For quite some time, I have been arguing against homogenization within certain businesses. The current practice of having all systems identical makes things very easy to manage. It makes it easy for auditors to verify that proper security standards are in place. It also can tie into automatic patching plans and keep everything up to date. However, it means that every person in the organization has adapt themselves to the same software and that if an attacker manages to get into one system, they can march right into every other one.
Like all things, using system images is a tradeoff. It seems that many organizations implement imaging just because it’s best practice. Sure it solves some problems, but any change also creates others. Often, an imaging project identifies numerous applications to drop out of the environment. This is great for general security, as it reduces attack surface, but often many of these are there because they make the business more effective.
Given that the whole point of “the computer revolution” was that we are now able to adapt technology to our lives are very small levels. It seems like questionable logic to take devices that are capable of enhancing individual abilities and compensating for individual flaws and turn them all into identical machines and then force people to match them. Richard Bejtlich gets into this in more depth over in his post Let a Hundred Flowers Blossom.
My point isn’t that imaging is bad. In some environments, it’s a necessity. (Mostly regulated environments or those lacking a technically-skilled workforce who can select the appropriate applications to enhance their productivity.) It just shouldn’t be a goal without consideration of the total business impact.
After all, people are all different. If the technology is all the same, it obviously won’t work as well for some people than it will for others. The question to ask is whether the benefit of uniformity outweighs the cost of productivity.
In case you haven’t figured it out, I fall back to blogging about an Aesop fable when I’m stuck for other things. In this case, I am stuck underneath a cat and all of my mythological references are about half a meter out of reach. Luckily, many of Aesop’s fables are available online. Like, for example, this one.
In this story, a sleeping lion is startled awake when a mouse runs across his nose. Looking all around for whatever woke him up, he checks all over his cave and finds nothing. A fox observes this behavior and, knowing that he can outrun a sleepy lion, makes fun of him for being afraid of a mouse. Attempting to safe face, the lion claims not to have been afraid, but more affronted by the bad manners.
As usual, Aesop completely missed the point of his story. Instead of being a droll observation of class structure of ancient Greece, it’s obviously a better lesson for dealing with initial network probes. Probes are a fact of life on the Internet. All sorts of attackers on the Internet want to take over your systems. The first step is to send out a small probe and uncover various things about the potential targets. This is part of what firewalls are supposed to prevent.

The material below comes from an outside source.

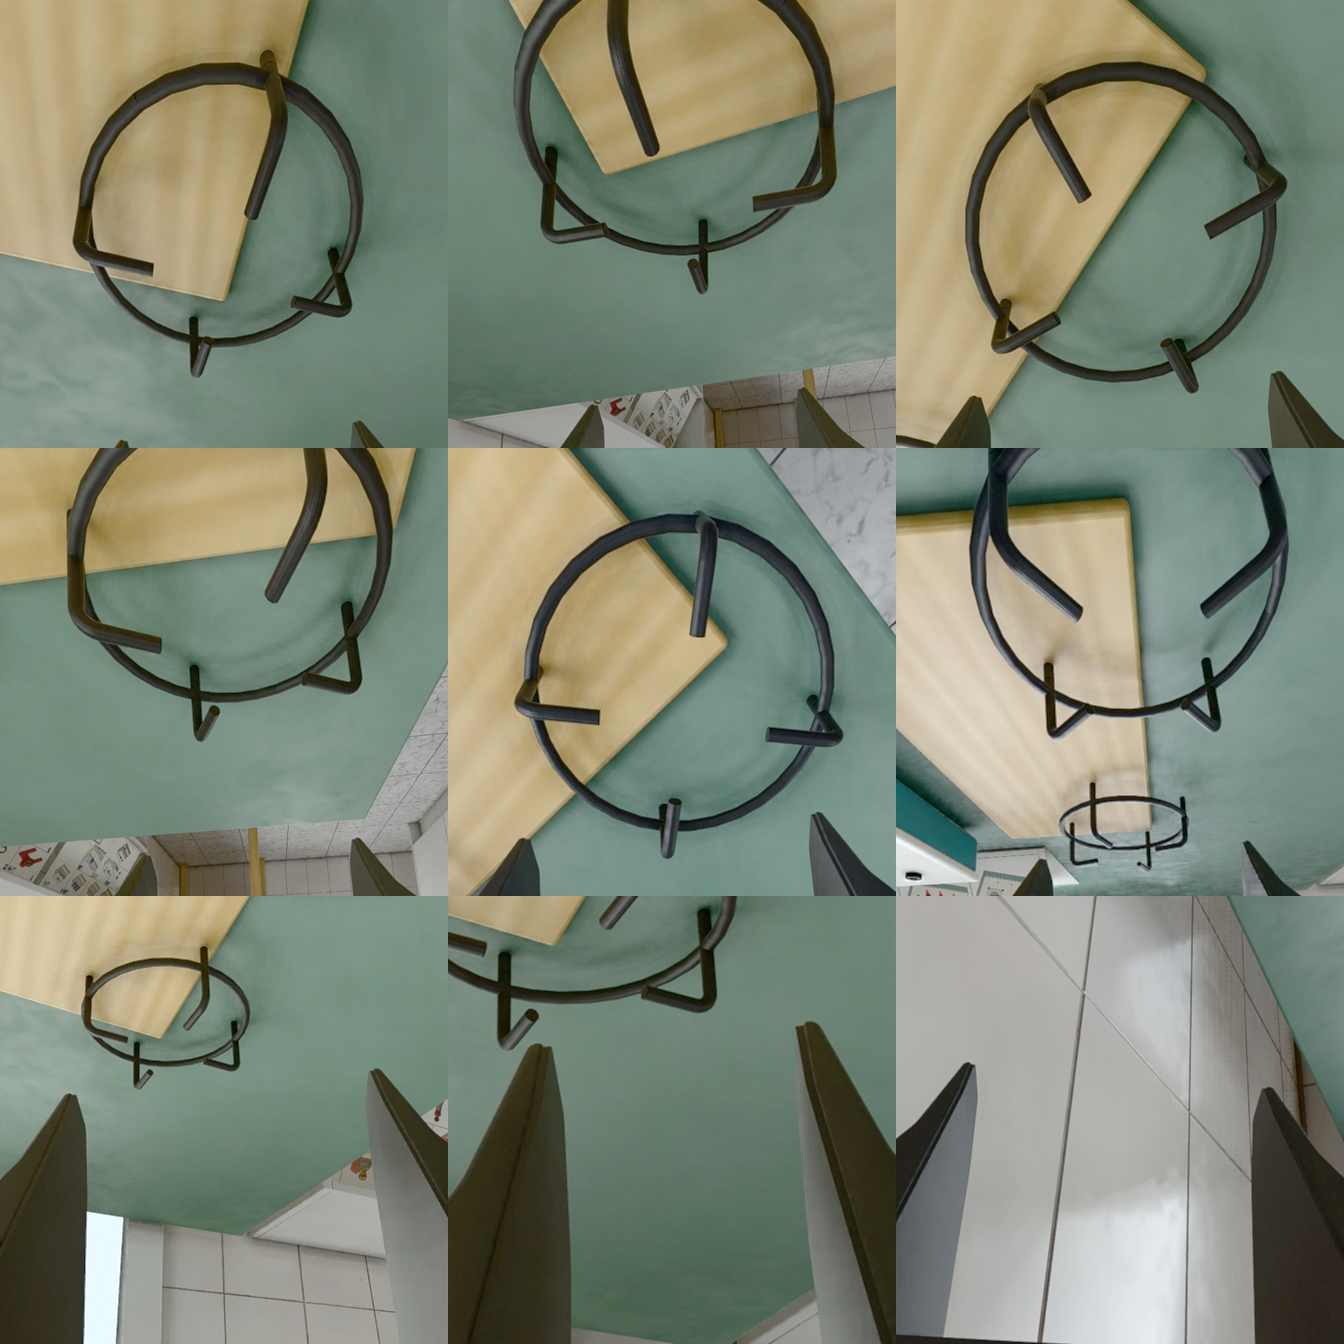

A lion needs a few things as it sleeps. Air, probably being the most important. However, if it wishes to stay asleep, it helps to have a way to keep the mice out of the lion cave.
As an aside, I personally question how common it was for lions to sleep in caves. Modern lions don’t seem to do this… though perhaps that has less to do with lion slumber preferences and more to do with a general lack of caves in subSaharan Africa.
So, if you have a lion that wish to keep vermin-free, it would help to put up some sort of chicken wire fence over the “cave”, thereby allowing in air and preventing mice (and rats… it’s a twofer!). In much the same way a firewall keeps out known malicious traffic so your servers can crunch their numbers in piece. Admittedly, our firewalls block worms. Worms are smaller and trickier than mice, which is why the firewalls are more complex and expensive than chicken wire.
Running without a firewall would be like trying to coax a lion into sleeping while they are being trampled flat by a veritable cascade of members of the family Muridae.
Another one of Aesop’s fables that isn’t that well known is that of the aging lion and the fox. You can click the link and read it, but for those of you that are linkaphobic, here’s a short version:
A lion was getting old and having trouble hunting. He decided, instead, to pretend to be sick and went back to his cave, moaning all the way. Over time, as each of his neighbors stopped by to check on him, he ate them.
Then, one day a fox came by and asked how the lion was doing. The lion moaned and asked the fox to come closer. The fox then observed that the footprints all led into the cave, and none came out.
Clearly, the fox is the fable animal to be. He’s smart. He’s observant. He’s… umm… red and furry? (Are Greek foxes red? . . . Yes, after googling a bit, it seems that the red fox is global, and the grey fox is only native to the Americas… which has nothing whatsoever to do with this blog entry.)
No, the point of this blog entry is that of evidence. If the lion had been wise, he would have either wiped the tracks after each meal or (more preposterously) fabricated tracks going back out. The fact that he didn’t, is what allowed the fox to escape and presumably tell the other animals what the lion had been up to (and Aesop, since he wrote it down). So, not only was the lion caught, but he lost his lovely little racket and probably starved to death shortly thereafter.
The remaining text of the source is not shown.